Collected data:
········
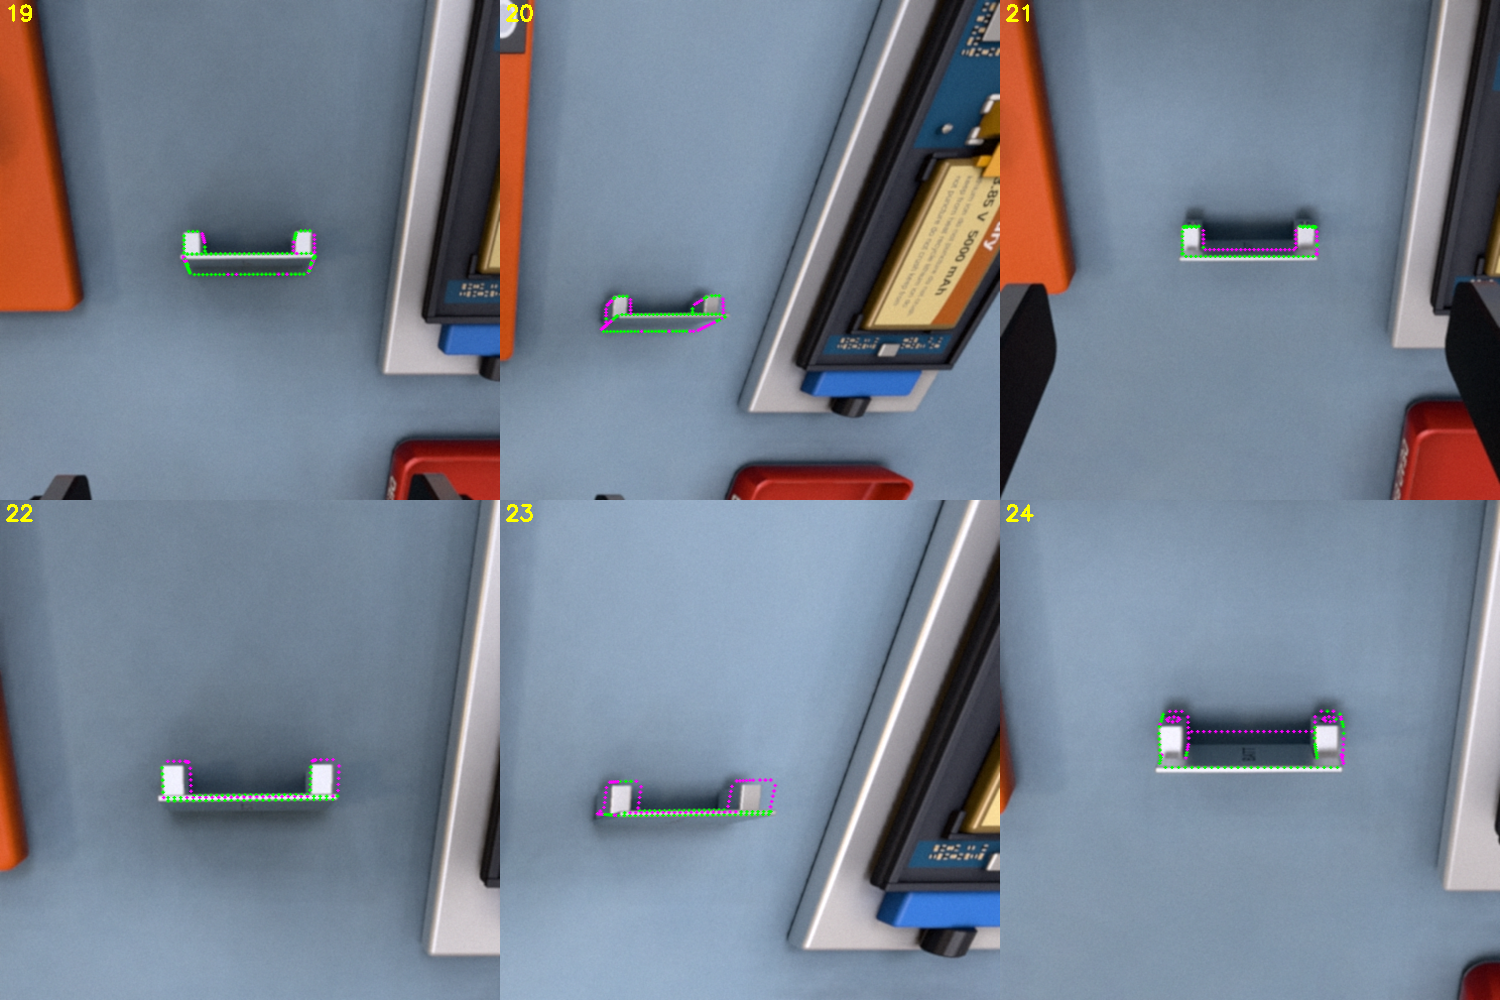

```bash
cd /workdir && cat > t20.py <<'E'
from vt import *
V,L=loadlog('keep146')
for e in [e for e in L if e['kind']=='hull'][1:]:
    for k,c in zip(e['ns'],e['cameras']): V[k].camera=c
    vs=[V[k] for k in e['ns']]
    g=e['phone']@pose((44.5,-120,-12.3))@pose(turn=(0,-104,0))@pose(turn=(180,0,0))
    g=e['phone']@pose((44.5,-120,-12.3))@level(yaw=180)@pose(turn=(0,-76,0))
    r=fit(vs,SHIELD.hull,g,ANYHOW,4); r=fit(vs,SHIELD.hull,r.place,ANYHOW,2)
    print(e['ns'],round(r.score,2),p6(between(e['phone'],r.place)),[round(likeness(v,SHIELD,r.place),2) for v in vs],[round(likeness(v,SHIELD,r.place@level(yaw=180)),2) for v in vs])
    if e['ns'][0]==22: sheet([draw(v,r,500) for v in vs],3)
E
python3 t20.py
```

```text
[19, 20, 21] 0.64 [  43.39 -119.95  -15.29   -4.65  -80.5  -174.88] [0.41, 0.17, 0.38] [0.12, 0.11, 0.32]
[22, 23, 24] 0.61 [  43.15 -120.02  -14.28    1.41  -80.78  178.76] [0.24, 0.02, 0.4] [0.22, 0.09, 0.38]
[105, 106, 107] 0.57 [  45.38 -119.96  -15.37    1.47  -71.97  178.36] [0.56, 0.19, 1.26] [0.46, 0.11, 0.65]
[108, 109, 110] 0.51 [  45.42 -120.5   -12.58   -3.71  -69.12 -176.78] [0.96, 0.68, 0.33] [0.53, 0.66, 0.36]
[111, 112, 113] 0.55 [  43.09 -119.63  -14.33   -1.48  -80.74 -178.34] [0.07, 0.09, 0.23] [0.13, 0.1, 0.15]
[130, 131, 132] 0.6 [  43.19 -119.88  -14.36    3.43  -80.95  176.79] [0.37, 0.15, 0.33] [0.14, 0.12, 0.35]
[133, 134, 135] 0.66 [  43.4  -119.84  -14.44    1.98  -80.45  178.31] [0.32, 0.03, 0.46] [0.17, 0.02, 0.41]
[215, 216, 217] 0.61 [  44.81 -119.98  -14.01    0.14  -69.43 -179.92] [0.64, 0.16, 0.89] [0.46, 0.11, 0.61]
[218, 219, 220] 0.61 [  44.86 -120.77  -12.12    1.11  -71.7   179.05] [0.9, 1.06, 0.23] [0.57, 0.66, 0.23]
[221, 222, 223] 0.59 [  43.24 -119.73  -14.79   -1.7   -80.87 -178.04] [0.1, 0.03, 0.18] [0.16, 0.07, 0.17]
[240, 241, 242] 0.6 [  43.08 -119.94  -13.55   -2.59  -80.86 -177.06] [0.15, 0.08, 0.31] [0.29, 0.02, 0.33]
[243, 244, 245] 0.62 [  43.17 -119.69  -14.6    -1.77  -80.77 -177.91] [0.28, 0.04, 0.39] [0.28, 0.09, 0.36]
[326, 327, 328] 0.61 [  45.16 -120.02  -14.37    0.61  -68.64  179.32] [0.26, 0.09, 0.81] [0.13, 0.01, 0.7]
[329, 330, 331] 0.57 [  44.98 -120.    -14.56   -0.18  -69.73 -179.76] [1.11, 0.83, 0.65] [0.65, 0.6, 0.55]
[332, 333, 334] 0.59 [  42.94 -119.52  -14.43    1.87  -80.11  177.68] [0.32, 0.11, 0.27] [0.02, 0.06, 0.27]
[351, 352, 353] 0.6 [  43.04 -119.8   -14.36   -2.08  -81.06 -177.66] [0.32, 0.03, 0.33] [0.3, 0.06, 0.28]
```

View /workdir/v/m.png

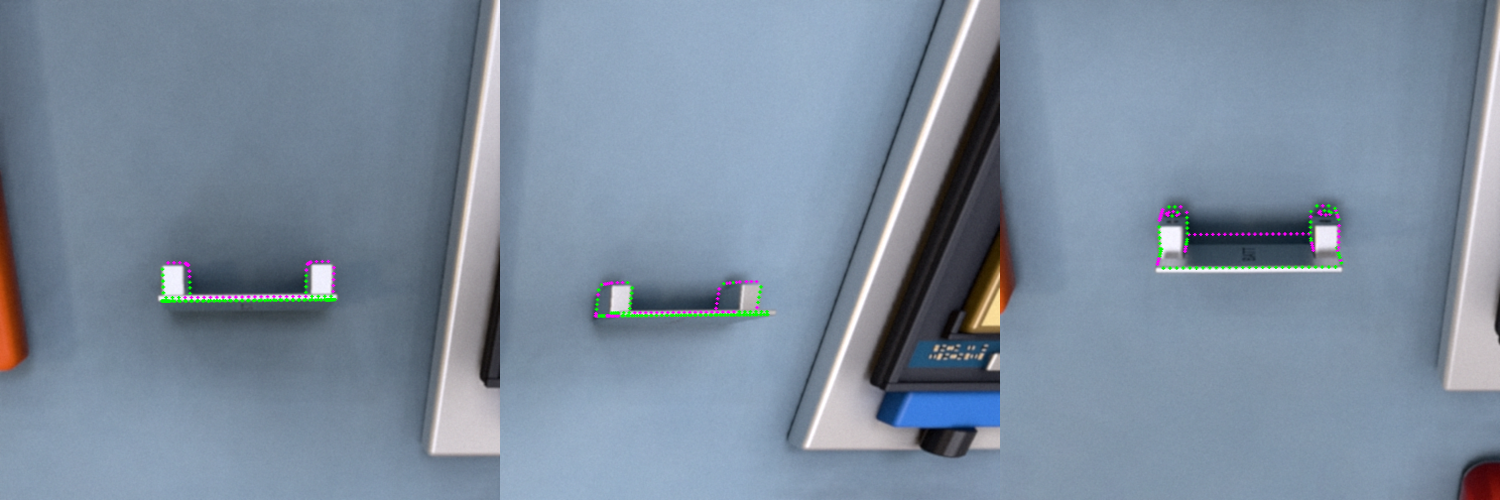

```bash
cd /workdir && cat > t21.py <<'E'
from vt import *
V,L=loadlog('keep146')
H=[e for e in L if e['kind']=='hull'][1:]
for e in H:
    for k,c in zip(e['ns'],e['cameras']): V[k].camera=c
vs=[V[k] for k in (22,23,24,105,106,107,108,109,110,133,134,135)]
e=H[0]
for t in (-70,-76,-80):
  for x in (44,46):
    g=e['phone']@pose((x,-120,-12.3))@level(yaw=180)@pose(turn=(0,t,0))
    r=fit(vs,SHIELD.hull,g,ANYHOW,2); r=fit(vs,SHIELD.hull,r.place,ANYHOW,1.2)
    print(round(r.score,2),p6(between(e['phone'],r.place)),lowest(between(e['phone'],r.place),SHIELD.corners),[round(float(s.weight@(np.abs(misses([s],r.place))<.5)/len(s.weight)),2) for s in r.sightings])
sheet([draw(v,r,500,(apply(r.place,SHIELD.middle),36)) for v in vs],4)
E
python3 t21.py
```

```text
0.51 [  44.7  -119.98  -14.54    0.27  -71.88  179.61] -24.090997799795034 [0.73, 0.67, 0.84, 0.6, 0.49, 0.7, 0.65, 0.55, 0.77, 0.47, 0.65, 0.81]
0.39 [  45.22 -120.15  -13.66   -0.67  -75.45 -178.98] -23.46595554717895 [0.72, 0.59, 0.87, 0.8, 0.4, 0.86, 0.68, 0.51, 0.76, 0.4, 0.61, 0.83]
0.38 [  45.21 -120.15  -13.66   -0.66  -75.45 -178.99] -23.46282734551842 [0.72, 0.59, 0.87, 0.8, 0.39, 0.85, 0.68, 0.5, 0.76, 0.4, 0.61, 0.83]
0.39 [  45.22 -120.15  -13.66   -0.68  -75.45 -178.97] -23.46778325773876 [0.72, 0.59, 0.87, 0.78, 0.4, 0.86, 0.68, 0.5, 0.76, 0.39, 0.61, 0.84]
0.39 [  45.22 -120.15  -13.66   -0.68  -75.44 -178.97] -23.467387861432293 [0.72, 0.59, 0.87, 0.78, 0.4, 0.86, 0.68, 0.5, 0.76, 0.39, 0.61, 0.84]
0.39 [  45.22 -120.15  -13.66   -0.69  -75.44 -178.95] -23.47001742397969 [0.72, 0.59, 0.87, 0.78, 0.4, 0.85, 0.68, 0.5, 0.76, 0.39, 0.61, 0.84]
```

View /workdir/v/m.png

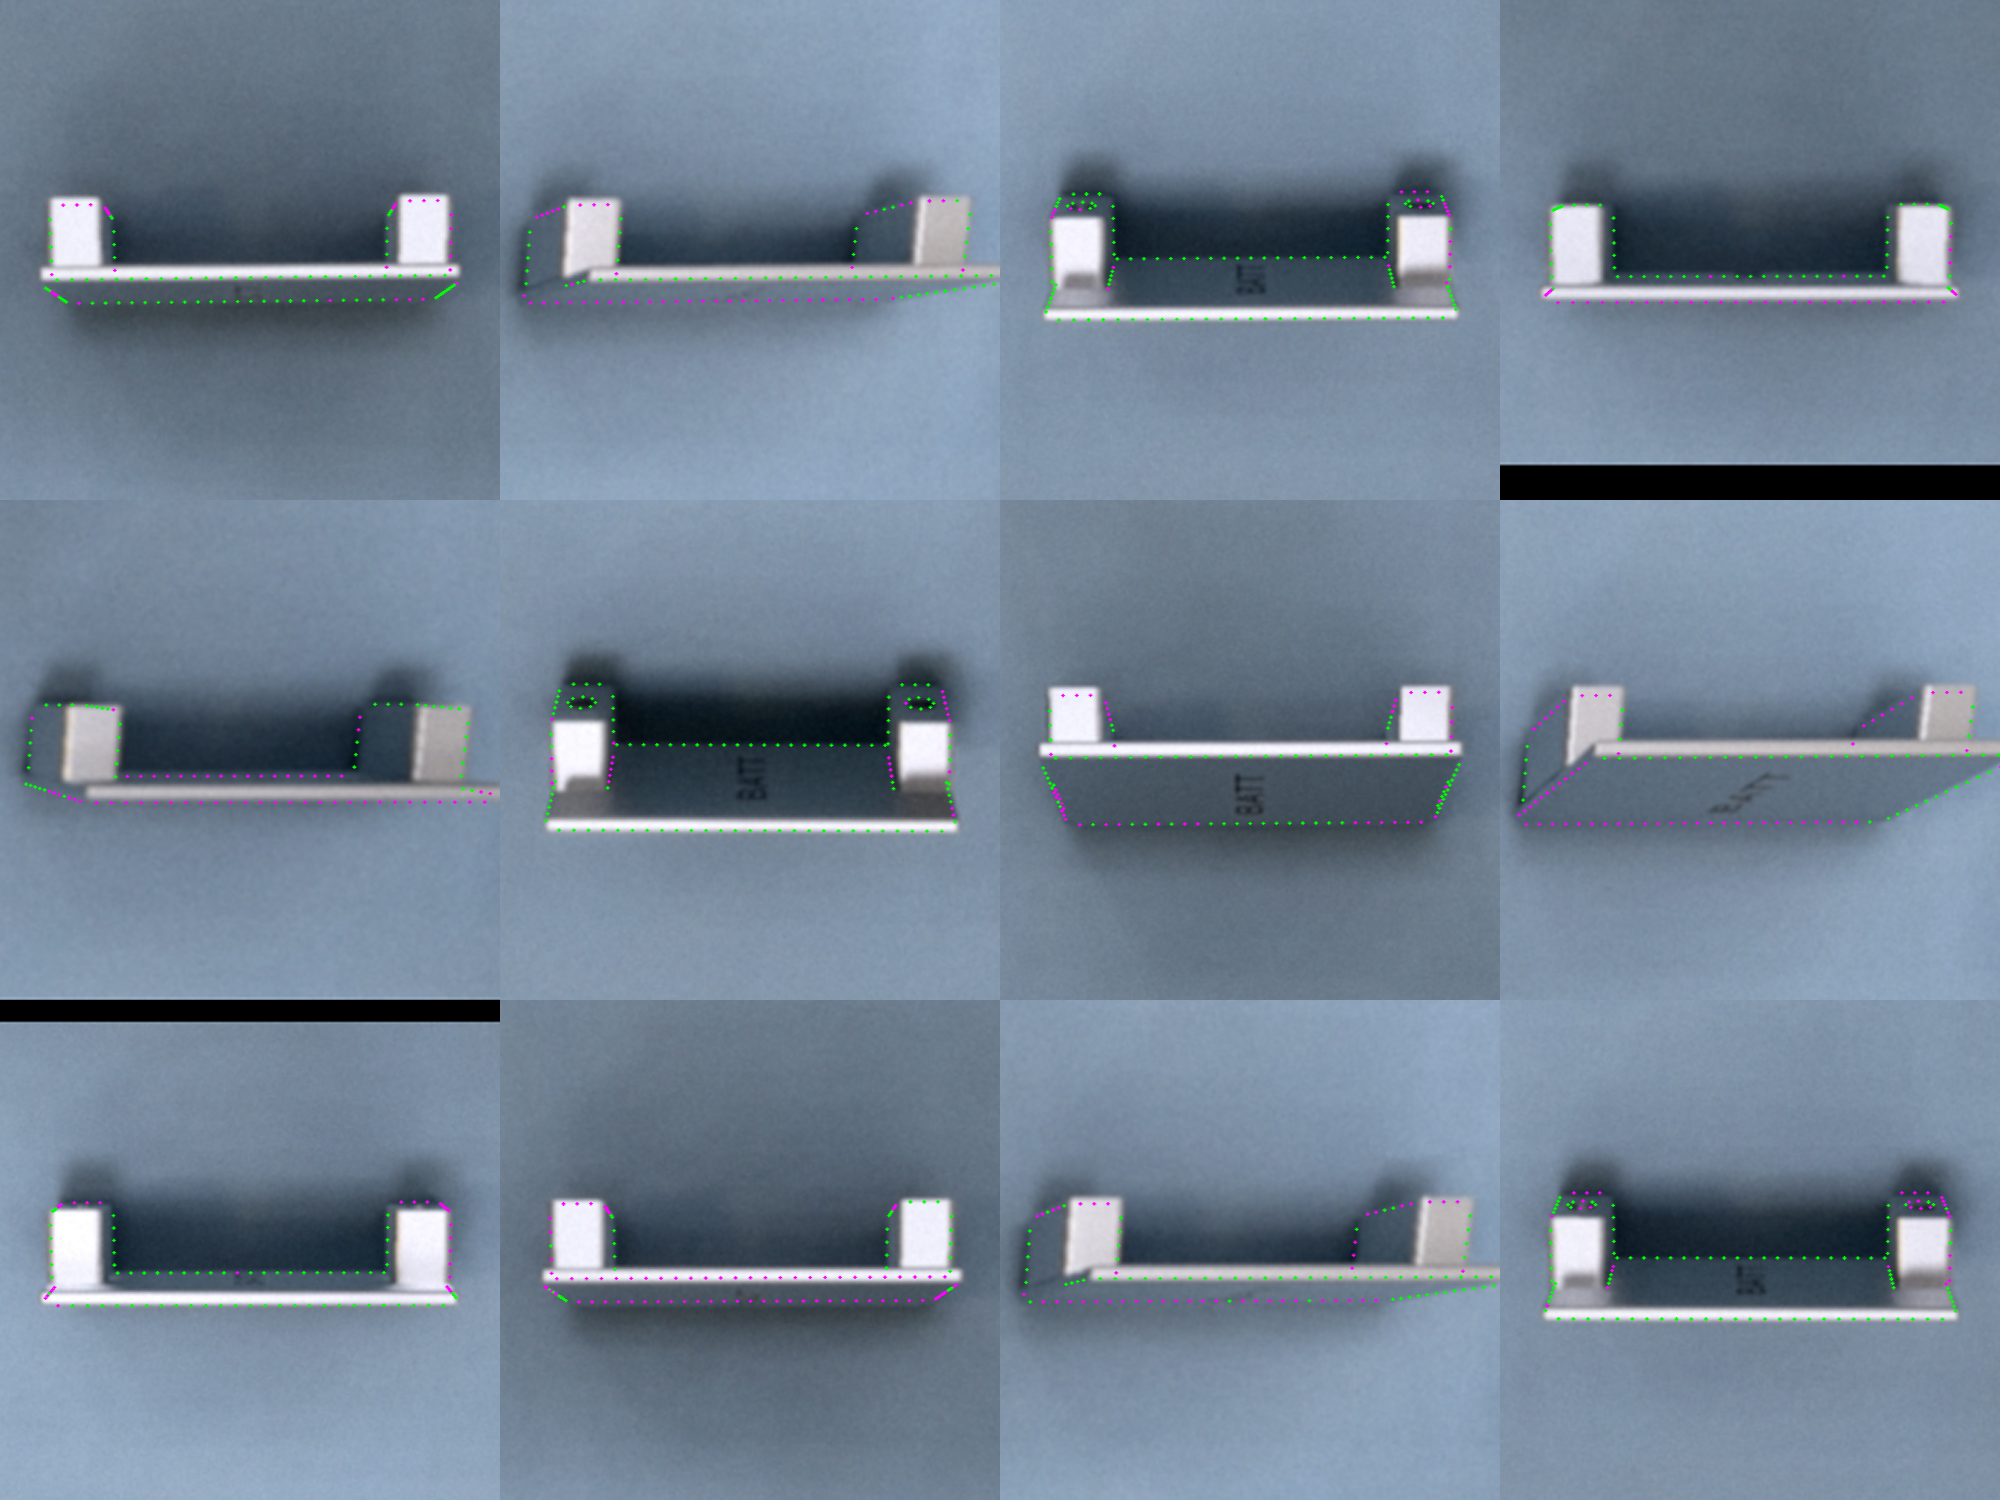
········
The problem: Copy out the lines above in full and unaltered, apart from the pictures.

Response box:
```bash
cd /workdir && cat > t20.py <<'E'
from vt import *
V,L=loadlog('keep146')
for e in [e for e in L if e['kind']=='hull'][1:]:
    for k,c in zip(e['ns'],e['cameras']): V[k].camera=c
    vs=[V[k] for k in e['ns']]
    g=e['phone']@pose((44.5,-120,-12.3))@pose(turn=(0,-104,0))@pose(turn=(180,0,0))
    g=e['phone']@pose((44.5,-120,-12.3))@level(yaw=180)@pose(turn=(0,-76,0))
    r=fit(vs,SHIELD.hull,g,ANYHOW,4); r=fit(vs,SHIELD.hull,r.place,ANYHOW,2)
    print(e['ns'],round(r.score,2),p6(between(e['phone'],r.place)),[round(likeness(v,SHIELD,r.place),2) for v in vs],[round(likeness(v,SHIELD,r.place@level(yaw=180)),2) for v in vs])
    if e['ns'][0]==22: sheet([draw(v,r,500) for v in vs],3)
E
python3 t20.py
```

```text
[19, 20, 21] 0.64 [  43.39 -119.95  -15.29   -4.65  -80.5  -174.88] [0.41, 0.17, 0.38] [0.12, 0.11, 0.32]
[22, 23, 24] 0.61 [  43.15 -120.02  -14.28    1.41  -80.78  178.76] [0.24, 0.02, 0.4] [0.22, 0.09, 0.38]
[105, 106, 107] 0.57 [  45.38 -119.96  -15.37    1.47  -71.97  178.36] [0.56, 0.19, 1.26] [0.46, 0.11, 0.65]
[108, 109, 110] 0.51 [  45.42 -120.5   -12.58   -3.71  -69.12 -176.78] [0.96, 0.68, 0.33] [0.53, 0.66, 0.36]
[111, 112, 113] 0.55 [  43.09 -119.63  -14.33   -1.48  -80.74 -178.34] [0.07, 0.09, 0.23] [0.13, 0.1, 0.15]
[130, 131, 132] 0.6 [  43.19 -119.88  -14.36    3.43  -80.95  176.79] [0.37, 0.15, 0.33] [0.14, 0.12, 0.35]
[133, 134, 135] 0.66 [  43.4  -119.84  -14.44    1.98  -80.45  178.31] [0.32, 0.03, 0.46] [0.17, 0.02, 0.41]
[215, 216, 217] 0.61 [  44.81 -119.98  -14.01    0.14  -69.43 -179.92] [0.64, 0.16, 0.89] [0.46, 0.11, 0.61]
[218, 219, 220] 0.61 [  44.86 -120.77  -12.12    1.11  -71.7   179.05] [0.9, 1.06, 0.23] [0.57, 0.66, 0.23]
[221, 222, 223] 0.59 [  43.24 -119.73  -14.79   -1.7   -80.87 -178.04] [0.1, 0.03, 0.18] [0.16, 0.07, 0.17]
[240, 241, 242] 0.6 [  43.08 -119.94  -13.55   -2.59  -80.86 -177.06] [0.15, 0.08, 0.31] [0.29, 0.02, 0.33]
[243, 244, 245] 0.62 [  43.17 -119.69  -14.6    -1.77  -80.77 -177.91] [0.28, 0.04, 0.39] [0.28, 0.09, 0.36]
[326, 327, 328] 0.61 [  45.16 -120.02  -14.37    0.61  -68.64  179.32] [0.26, 0.09, 0.81] [0.13, 0.01, 0.7]
[329, 330, 331] 0.57 [  44.98 -120.    -14.56   -0.18  -69.73 -179.76] [1.11, 0.83, 0.65] [0.65, 0.6, 0.55]
[332, 333, 334] 0.59 [  42.94 -119.52  -14.43    1.87  -80.11  177.68] [0.32, 0.11, 0.27] [0.02, 0.06, 0.27]
[351, 352, 353] 0.6 [  43.04 -119.8   -14.36   -2.08  -81.06 -177.66] [0.32, 0.03, 0.33] [0.3, 0.06, 0.28]
```

View /workdir/v/m.png


```bash
cd /workdir && cat > t21.py <<'E'
from vt import *
V,L=loadlog('keep146')
H=[e for e in L if e['kind']=='hull'][1:]
for e in H:
    for k,c in zip(e['ns'],e['cameras']): V[k].camera=c
vs=[V[k] for k in (22,23,24,105,106,107,108,109,110,133,134,135)]
e=H[0]
for t in (-70,-76,-80):
  for x in (44,46):
    g=e['phone']@pose((x,-120,-12.3))@level(yaw=180)@pose(turn=(0,t,0))
    r=fit(vs,SHIELD.hull,g,ANYHOW,2); r=fit(vs,SHIELD.hull,r.place,ANYHOW,1.2)
    print(round(r.score,2),p6(between(e['phone'],r.place)),lowest(between(e['phone'],r.place),SHIELD.corners),[round(float(s.weight@(np.abs(misses([s],r.place))<.5)/len(s.weight)),2) for s in r.sightings])
sheet([draw(v,r,500,(apply(r.place,SHIELD.middle),36)) for v in vs],4)
E
python3 t21.py
```

```text
0.51 [  44.7  -119.98  -14.54    0.27  -71.88  179.61] -24.090997799795034 [0.73, 0.67, 0.84, 0.6, 0.49, 0.7, 0.65, 0.55, 0.77, 0.47, 0.65, 0.81]
0.39 [  45.22 -120.15  -13.66   -0.67  -75.45 -178.98] -23.46595554717895 [0.72, 0.59, 0.87, 0.8, 0.4, 0.86, 0.68, 0.51, 0.76, 0.4, 0.61, 0.83]
0.38 [  45.21 -120.15  -13.66   -0.66  -75.45 -178.99] -23.46282734551842 [0.72, 0.59, 0.87, 0.8, 0.39, 0.85, 0.68, 0.5, 0.76, 0.4, 0.61, 0.83]
0.39 [  45.22 -120.15  -13.66   -0.68  -75.45 -178.97] -23.46778325773876 [0.72, 0.59, 0.87, 0.78, 0.4, 0.86, 0.68, 0.5, 0.76, 0.39, 0.61, 0.84]
0.39 [  45.22 -120.15  -13.66   -0.68  -75.44 -178.97] -23.467387861432293 [0.72, 0.59, 0.87, 0.78, 0.4, 0.86, 0.68, 0.5, 0.76, 0.39, 0.61, 0.84]
0.39 [  45.22 -120.15  -13.66   -0.69  -75.44 -178.95] -23.47001742397969 [0.72, 0.59, 0.87, 0.78, 0.4, 0.85, 0.68, 0.5, 0.76, 0.39, 0.61, 0.84]
```

View /workdir/v/m.png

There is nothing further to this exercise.